Ostermann Marlies, Corteville David C, Doi Kent, Koyner Jay L, Lamy Andre, Li Gerry, Solinsky Christine M, Winterberg Pamela D, Smith William T, Mehta Ravindra L, Murray Patrick T, Shaw Andrew D, Zarbock Alexander, Engelman Daniel T
Critical Care and Nephrology, NHS Foundation Trust, Guy's and St Thomas, London, UK.
Department of Cardiology, Rochester Regional Health, Rochester, USA.
Trials. 2025 May 30;26(1):181. doi: 10.1186/s13063-025-08895-7.
Cardiac procedures, particularly those requiring cardiopulmonary bypass (CPB), are associated with the development of cardiac surgery-associated acute kidney injury (CSA-AKI). Development of CSA-AKI occurs as a result of inflammation, uncontrolled complement activation, and kidney cell damage. In patients with preoperative renal impairment, such as those with chronic kidney disease (CKD), there is an increased risk of both CSA-AKI and poorer clinical outcomes. Currently, there are limited effective, targeted pharmacological interventions for the prevention or treatment of CSA-AKI, although emerging therapies are being investigated, particularly in patients with existing CKD. The ARTEMIS (RAvulizumab to PRotect PaTients with Chronic Kidney DisEase froM CSA-AKI and Subsequent Major Adverse Kidney Events) trial will assess the efficacy and safety of ravulizumab (a complement C5 inhibitor) in reducing the risk of major adverse kidney events (MAKE) in patients with preoperative CKD undergoing non-emergent cardiac surgery with CPB.

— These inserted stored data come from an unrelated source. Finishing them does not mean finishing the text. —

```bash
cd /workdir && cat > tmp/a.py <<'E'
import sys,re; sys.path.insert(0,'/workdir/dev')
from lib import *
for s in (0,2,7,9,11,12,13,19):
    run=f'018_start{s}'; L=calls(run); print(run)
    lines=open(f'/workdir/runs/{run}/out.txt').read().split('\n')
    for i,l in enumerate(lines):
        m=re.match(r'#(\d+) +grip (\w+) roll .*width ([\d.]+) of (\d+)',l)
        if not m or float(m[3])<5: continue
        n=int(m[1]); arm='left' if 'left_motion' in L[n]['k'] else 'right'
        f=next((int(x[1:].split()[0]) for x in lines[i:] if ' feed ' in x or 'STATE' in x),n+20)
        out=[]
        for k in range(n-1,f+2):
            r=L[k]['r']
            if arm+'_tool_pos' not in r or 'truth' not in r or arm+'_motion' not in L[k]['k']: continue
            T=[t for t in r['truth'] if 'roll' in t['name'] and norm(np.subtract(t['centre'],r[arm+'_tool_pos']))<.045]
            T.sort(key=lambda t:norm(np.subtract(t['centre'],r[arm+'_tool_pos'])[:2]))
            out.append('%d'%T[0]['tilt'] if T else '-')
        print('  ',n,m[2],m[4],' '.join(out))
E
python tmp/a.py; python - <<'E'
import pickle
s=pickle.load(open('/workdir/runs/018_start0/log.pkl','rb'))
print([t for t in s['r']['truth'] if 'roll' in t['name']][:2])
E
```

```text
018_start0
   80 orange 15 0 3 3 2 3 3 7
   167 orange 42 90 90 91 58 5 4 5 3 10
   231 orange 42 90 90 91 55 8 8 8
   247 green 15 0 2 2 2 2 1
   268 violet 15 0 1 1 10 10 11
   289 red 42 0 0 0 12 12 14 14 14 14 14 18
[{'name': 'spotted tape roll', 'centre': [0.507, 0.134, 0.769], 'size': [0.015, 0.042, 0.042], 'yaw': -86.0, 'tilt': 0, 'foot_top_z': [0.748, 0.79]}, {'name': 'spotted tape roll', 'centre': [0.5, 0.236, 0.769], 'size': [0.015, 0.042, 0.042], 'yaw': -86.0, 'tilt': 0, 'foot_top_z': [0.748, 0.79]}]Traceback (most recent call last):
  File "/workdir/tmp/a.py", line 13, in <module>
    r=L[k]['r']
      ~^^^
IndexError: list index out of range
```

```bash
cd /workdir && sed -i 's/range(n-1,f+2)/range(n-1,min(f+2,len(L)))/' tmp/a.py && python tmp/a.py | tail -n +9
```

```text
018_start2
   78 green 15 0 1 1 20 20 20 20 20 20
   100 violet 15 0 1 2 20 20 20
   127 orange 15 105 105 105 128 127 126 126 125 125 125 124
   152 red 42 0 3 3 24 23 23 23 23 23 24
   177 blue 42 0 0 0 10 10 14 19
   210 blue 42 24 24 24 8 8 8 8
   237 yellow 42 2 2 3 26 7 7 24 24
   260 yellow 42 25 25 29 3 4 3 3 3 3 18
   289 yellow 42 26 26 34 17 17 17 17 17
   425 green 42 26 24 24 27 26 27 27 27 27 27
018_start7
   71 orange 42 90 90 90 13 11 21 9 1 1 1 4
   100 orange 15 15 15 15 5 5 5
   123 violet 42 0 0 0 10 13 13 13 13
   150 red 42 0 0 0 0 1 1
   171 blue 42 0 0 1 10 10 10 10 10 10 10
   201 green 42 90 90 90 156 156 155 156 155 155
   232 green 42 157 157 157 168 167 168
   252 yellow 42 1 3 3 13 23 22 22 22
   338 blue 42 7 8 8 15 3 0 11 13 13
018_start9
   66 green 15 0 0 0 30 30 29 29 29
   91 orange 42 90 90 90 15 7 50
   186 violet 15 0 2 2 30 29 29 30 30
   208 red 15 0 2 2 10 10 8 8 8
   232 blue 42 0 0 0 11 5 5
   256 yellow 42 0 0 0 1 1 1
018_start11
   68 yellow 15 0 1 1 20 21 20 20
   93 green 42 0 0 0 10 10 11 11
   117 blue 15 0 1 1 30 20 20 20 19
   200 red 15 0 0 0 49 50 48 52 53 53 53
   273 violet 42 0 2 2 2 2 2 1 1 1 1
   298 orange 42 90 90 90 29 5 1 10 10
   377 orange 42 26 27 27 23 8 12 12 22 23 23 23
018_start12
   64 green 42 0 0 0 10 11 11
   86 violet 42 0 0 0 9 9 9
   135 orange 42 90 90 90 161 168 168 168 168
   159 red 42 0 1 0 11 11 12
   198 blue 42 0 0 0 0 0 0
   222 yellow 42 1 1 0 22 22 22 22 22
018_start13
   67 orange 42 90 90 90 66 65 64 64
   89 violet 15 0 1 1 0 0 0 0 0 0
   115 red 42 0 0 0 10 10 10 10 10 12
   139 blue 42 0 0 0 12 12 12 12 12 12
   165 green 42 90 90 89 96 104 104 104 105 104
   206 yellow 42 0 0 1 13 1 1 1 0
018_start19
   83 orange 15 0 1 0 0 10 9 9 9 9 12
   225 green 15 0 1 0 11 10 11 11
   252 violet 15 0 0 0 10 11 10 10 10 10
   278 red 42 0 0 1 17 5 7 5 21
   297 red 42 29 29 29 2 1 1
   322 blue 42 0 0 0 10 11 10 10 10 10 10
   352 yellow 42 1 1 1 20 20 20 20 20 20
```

This trial is currently recruiting patients with CKD who have planned cardiac surgery requiring CPB including coronary artery bypass grafting, valve replacement or repair, or combined procedures. This is a phase 3, randomized, double-blind, placebo-controlled, global study assessing the efficacy and safety of a single preoperative dose of ravulizumab. These outcomes will be assessed using the occurrence of MAKE and its components, as well as the occurrence and severity of CSA-AKI throughout the study period.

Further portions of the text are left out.